Кстати, сын запойного папаши и свихнувшейся к сорока Нали был в юности сущим красавцем. И то, что он залез на даму, которая всегда была под рукой, жила в соседней комнате, объяснимо удобством – у него ведь был период полового созревания, ночных поллюций и мечты. Однако то, что он разрушил семью своего дядюшки, всегда относившегося к нему с родственной нежностью, было подлостью в этимологическом смысле этого слова, подлостью, иллюстрирующей тот факт, что благородство не передается по женской линии. О том, что подвигло на этот сексуальный подвиг
Шуркину избранницу, думаю, нет смысла распространяться, во всяком случае, не страсть, а неизбывное желание сделать какую-нибудь гадость, ведь даме ее склада, не сделав гадость, так скучно жить…

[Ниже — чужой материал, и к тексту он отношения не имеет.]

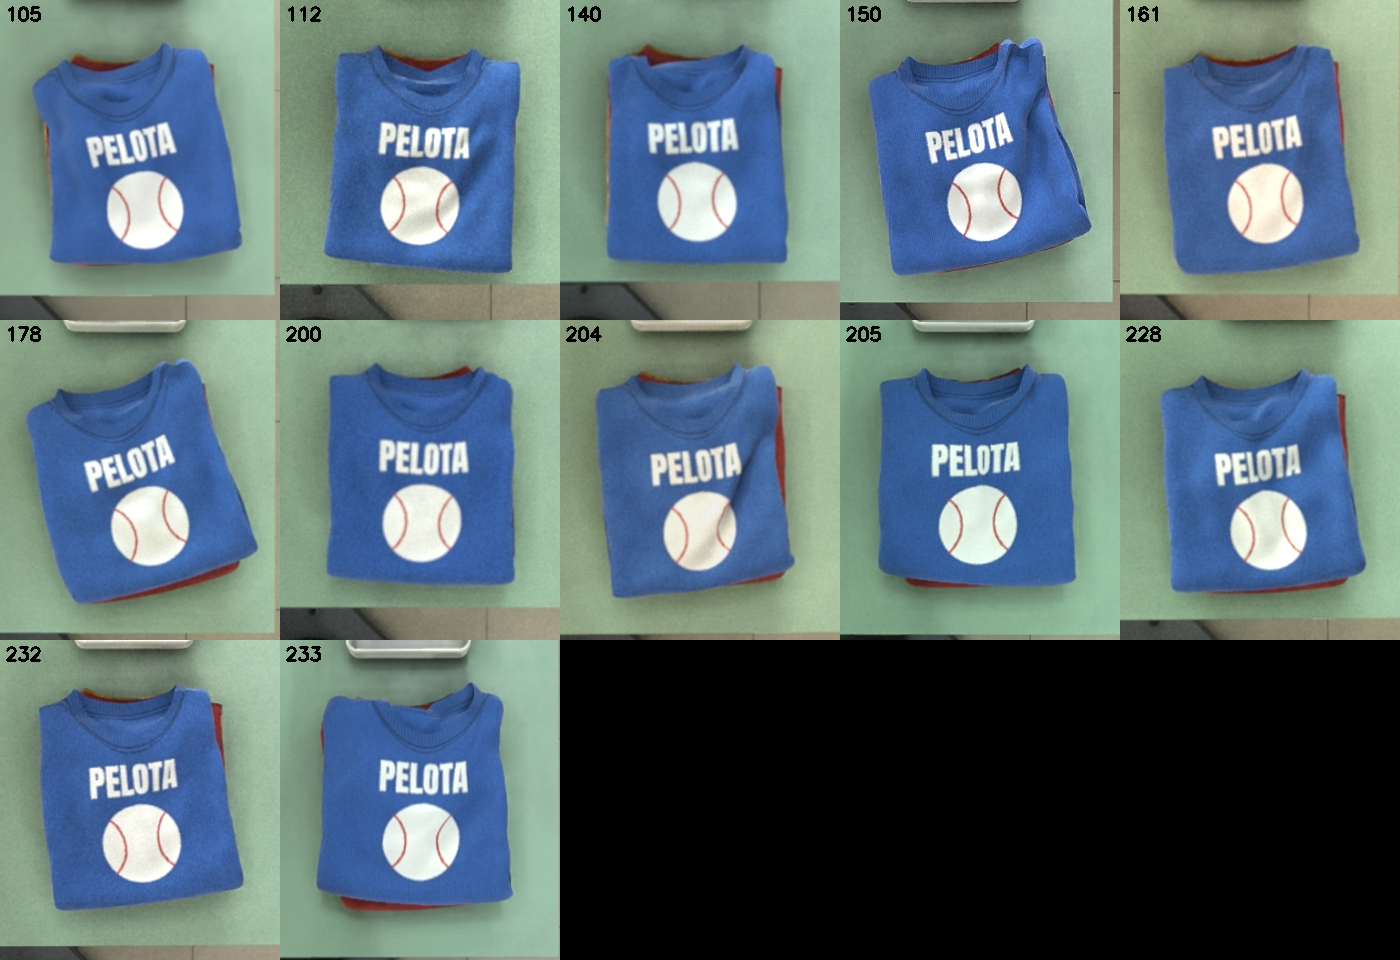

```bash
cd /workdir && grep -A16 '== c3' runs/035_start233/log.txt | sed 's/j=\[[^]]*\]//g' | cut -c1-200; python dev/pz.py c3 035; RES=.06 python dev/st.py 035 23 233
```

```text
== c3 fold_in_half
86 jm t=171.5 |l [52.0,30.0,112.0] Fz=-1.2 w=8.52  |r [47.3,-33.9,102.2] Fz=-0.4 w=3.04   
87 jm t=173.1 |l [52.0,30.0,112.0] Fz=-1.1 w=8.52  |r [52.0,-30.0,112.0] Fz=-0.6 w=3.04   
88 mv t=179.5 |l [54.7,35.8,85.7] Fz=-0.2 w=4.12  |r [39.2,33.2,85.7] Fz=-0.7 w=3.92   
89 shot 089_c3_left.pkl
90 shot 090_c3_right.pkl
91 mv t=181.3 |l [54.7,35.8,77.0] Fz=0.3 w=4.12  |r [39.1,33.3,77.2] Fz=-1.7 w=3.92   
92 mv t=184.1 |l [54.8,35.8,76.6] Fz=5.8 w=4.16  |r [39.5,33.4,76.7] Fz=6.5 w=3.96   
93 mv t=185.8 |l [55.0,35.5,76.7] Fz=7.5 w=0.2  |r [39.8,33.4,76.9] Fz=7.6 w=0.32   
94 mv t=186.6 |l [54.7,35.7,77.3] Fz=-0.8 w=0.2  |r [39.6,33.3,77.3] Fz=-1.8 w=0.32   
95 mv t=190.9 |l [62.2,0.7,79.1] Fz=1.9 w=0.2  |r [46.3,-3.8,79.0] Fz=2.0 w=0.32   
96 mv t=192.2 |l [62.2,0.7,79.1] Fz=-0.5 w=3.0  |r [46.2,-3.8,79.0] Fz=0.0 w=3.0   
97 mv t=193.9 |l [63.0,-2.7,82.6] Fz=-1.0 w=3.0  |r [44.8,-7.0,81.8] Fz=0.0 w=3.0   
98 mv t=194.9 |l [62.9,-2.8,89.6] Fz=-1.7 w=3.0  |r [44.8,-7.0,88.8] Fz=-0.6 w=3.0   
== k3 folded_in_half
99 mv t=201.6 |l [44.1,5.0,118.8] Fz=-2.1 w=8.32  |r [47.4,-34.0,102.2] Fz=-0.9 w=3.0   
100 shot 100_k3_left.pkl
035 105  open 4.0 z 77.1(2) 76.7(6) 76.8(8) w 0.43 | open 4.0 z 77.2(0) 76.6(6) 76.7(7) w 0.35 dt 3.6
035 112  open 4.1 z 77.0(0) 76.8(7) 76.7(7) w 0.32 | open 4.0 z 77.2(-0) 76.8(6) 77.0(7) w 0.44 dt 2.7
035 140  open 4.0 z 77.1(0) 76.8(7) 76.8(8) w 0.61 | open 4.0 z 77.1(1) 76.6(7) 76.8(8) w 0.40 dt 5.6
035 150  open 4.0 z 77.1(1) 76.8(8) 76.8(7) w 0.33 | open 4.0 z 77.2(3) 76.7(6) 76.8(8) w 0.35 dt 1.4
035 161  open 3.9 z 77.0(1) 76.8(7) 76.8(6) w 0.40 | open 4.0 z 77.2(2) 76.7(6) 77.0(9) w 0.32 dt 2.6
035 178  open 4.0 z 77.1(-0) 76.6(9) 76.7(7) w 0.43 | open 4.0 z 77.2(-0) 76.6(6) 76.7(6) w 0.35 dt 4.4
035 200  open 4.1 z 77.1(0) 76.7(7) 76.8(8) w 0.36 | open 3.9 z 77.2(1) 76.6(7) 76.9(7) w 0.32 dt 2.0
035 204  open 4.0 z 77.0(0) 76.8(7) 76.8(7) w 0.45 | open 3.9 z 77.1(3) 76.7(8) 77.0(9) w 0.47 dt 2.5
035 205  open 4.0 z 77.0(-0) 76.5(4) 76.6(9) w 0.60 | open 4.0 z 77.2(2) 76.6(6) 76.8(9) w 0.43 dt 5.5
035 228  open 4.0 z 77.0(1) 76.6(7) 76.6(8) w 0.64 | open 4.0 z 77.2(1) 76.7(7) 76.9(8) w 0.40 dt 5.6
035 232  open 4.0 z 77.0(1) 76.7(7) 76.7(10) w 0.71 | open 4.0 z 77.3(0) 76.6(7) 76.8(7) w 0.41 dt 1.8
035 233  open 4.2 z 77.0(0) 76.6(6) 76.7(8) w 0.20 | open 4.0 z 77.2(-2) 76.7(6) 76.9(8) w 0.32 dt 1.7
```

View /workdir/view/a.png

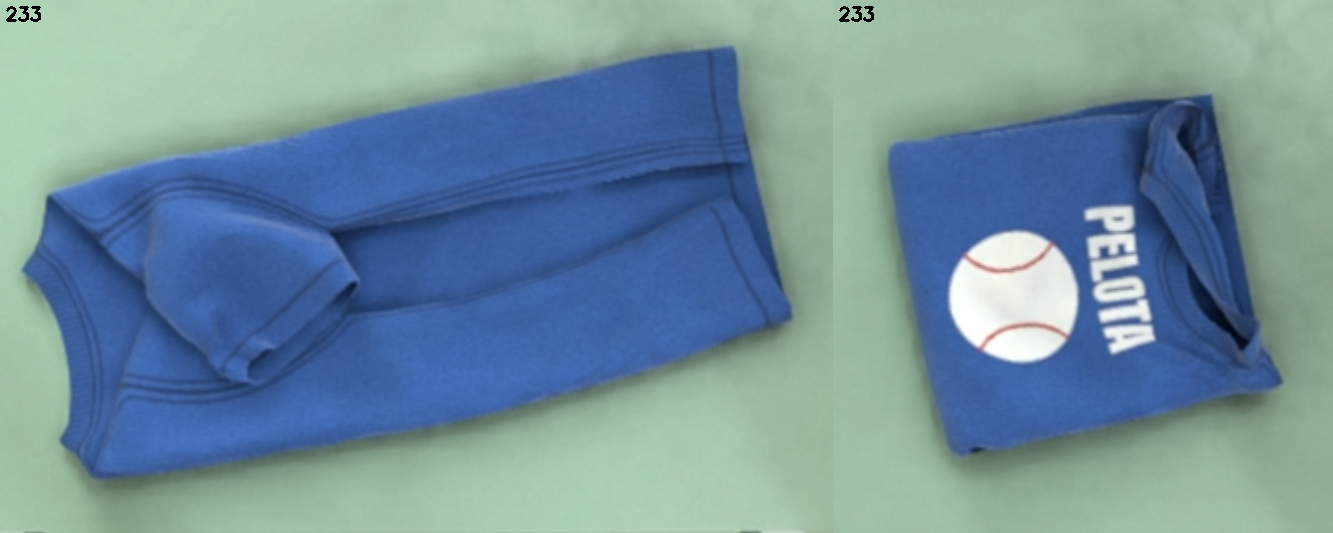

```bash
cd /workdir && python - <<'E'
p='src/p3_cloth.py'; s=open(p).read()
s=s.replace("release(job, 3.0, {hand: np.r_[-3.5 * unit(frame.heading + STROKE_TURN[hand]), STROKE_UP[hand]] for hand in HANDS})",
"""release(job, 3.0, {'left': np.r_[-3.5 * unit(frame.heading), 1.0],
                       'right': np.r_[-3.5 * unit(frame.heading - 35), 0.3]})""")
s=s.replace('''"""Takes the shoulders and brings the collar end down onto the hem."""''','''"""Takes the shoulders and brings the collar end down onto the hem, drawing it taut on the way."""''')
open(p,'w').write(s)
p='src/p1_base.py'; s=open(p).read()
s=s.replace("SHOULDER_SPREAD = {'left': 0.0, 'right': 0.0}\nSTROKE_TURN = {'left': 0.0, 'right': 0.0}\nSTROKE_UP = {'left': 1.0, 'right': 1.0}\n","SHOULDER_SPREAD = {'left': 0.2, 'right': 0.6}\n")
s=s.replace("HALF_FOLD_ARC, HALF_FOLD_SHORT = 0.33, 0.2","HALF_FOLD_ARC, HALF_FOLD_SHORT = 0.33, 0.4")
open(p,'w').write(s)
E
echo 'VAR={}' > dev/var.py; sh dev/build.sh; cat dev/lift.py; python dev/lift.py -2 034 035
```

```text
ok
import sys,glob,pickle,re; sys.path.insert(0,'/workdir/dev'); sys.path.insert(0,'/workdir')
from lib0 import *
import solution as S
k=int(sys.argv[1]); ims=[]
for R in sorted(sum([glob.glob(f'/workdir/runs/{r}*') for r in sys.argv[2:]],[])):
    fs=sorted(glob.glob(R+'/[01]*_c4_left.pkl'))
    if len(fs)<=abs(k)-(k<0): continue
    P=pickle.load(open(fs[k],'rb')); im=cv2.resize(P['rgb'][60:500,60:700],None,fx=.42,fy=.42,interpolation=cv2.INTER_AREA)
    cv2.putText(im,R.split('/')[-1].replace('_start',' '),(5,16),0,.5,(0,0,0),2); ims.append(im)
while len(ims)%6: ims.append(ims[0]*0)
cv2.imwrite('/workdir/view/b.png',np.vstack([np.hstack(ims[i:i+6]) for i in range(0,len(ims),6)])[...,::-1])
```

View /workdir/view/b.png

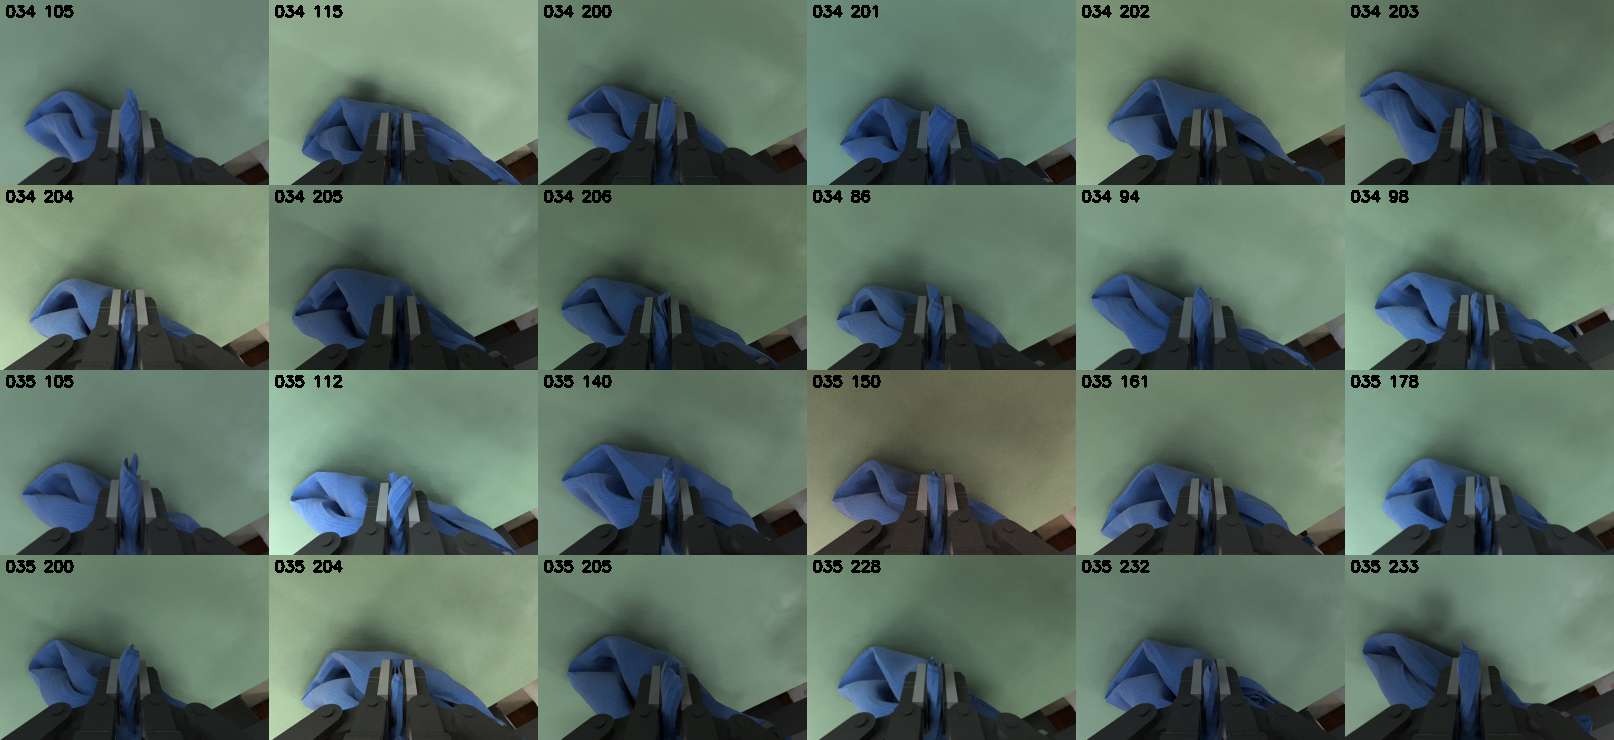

Удивительно, но до этого времени дожил некогда обиженный Шуркой сторож: постарел, но по-прежнему ходил по участкам с незаряженной берданкой, кланялся, ежели наливали, воровал по мелочи, когда хозяева уезжали в город. Разрослась еще пуще малина у летней кухни, с которой сползла рубероидная кожа. Росла клубника и давала щедрые “усы”. Даже сено на чердаке не сгнило, и действовал печной дымоход. В ящике дивана таился “Декамерон” издания конца 50-х, в лесу были грибы, а свинушки и белянки росли уже на самом участке, у покосившегося забора. Вот только не стало юности. Не стало жены. И не было дела.